According to RES, Gagloyev’s decree cited ‘the inadmissibility of a unilateral decision of a referendum on issues affecting the legitimate rights and interests of the Russian Federation’.

The referendum was called by then–President Anatoly Bibilov on 13 May, just days after he was defeated by Gagloyev in the polls but before Gagloyev’s inauguration. It was due to be held on 17 July.

Senior Russian officials have distanced themselves from the proposals, with Kremlin spokesperson Dimitry Peskov insisting earlier in May that ‘no steps’ had been taken or were planned from the Russian side to admit South Ossetia into the Russian Federation.

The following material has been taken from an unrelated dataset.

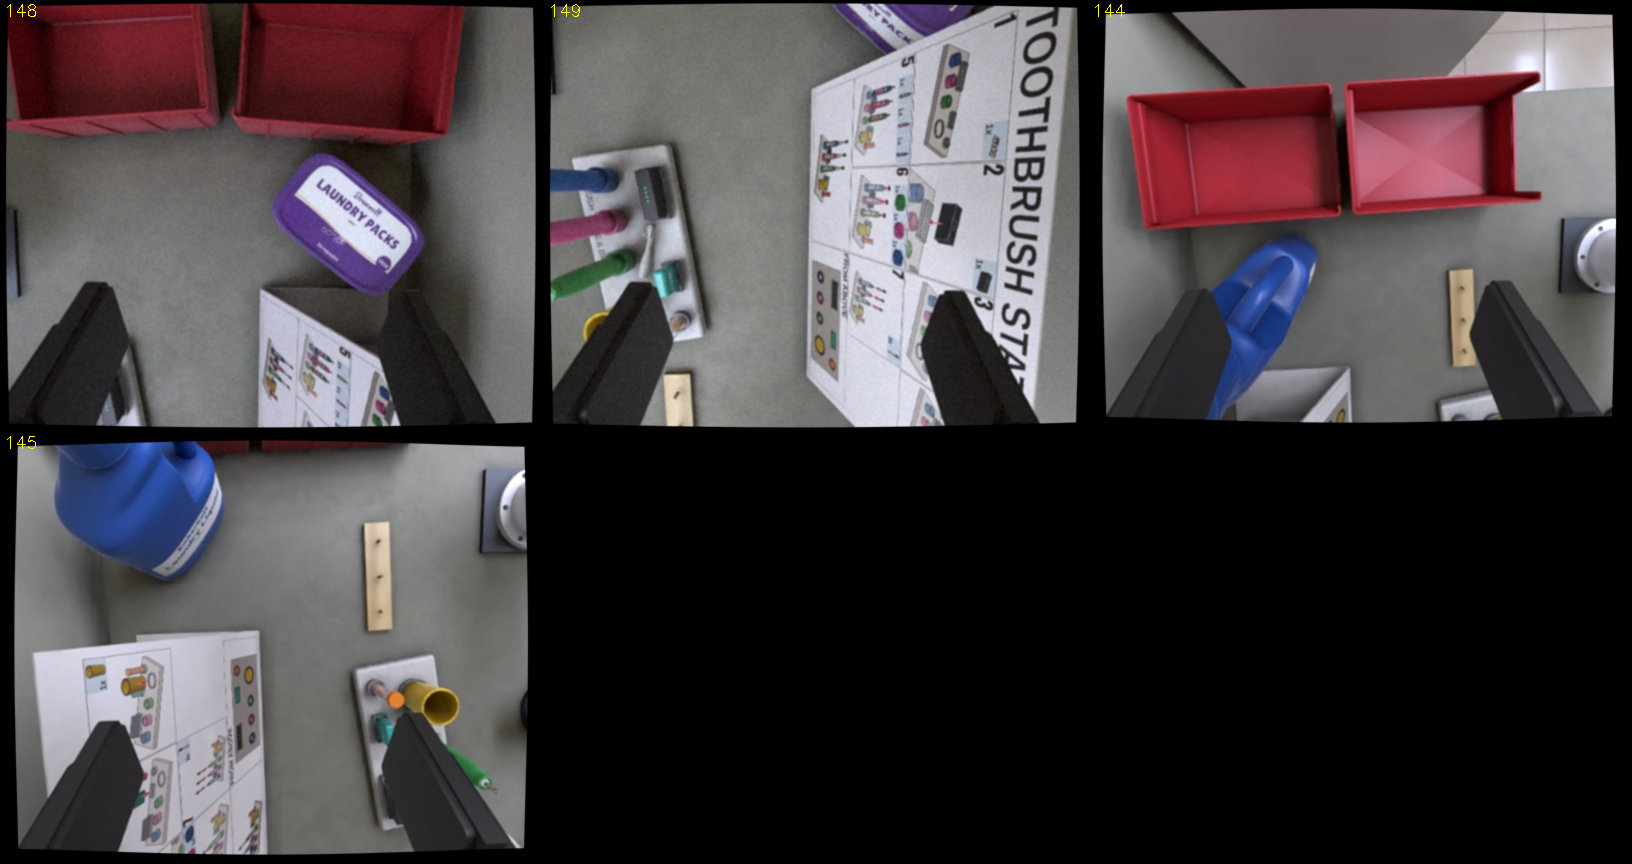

He also called the initiative ‘legally underdeveloped’.

Bibilov had made the referendum issue a central part of his election campaign, while Gagloyev had expressed scepticism about doing so without agreement from Moscow.

South Ossetian constitutional law guarantees citizens the right to call a referendum, and both the Central Election Commission and Supreme Court had upheld the validity of Bibilov’s proposal.

However, in the decree signed on Monday evening, Gagloyev argued that there was an ‘uncertainty of the legal consequences of the issue’ being put to the vote.

The decree announced that consultations would be held with Moscow on further integrating South Ossetia into Russia, noting that the president ‘fully [supported] the initiative of the citizens of the Republic of South Ossetia on further integration [of South Ossetia and Russia]’.

According to the decree, a delegation will be sent to Russia headed by Gagloyev and including the heads of the Central Elections Commission and Supreme Court, as well as the foreign minister and chair of parliament.

South Ossetia is recognised by all but five UN Member States as being part of Georgia, which has vehemently insisted that any referendum would be illegal.

 For ease of reading, we choose not to use qualifiers such as ‘de facto’, ‘unrecognised’, or ‘partially recognised’ when discussing institutions or political positions within Abkhazia, Nagorno-Karabakh, and South Ossetia. This does not imply a position on their status.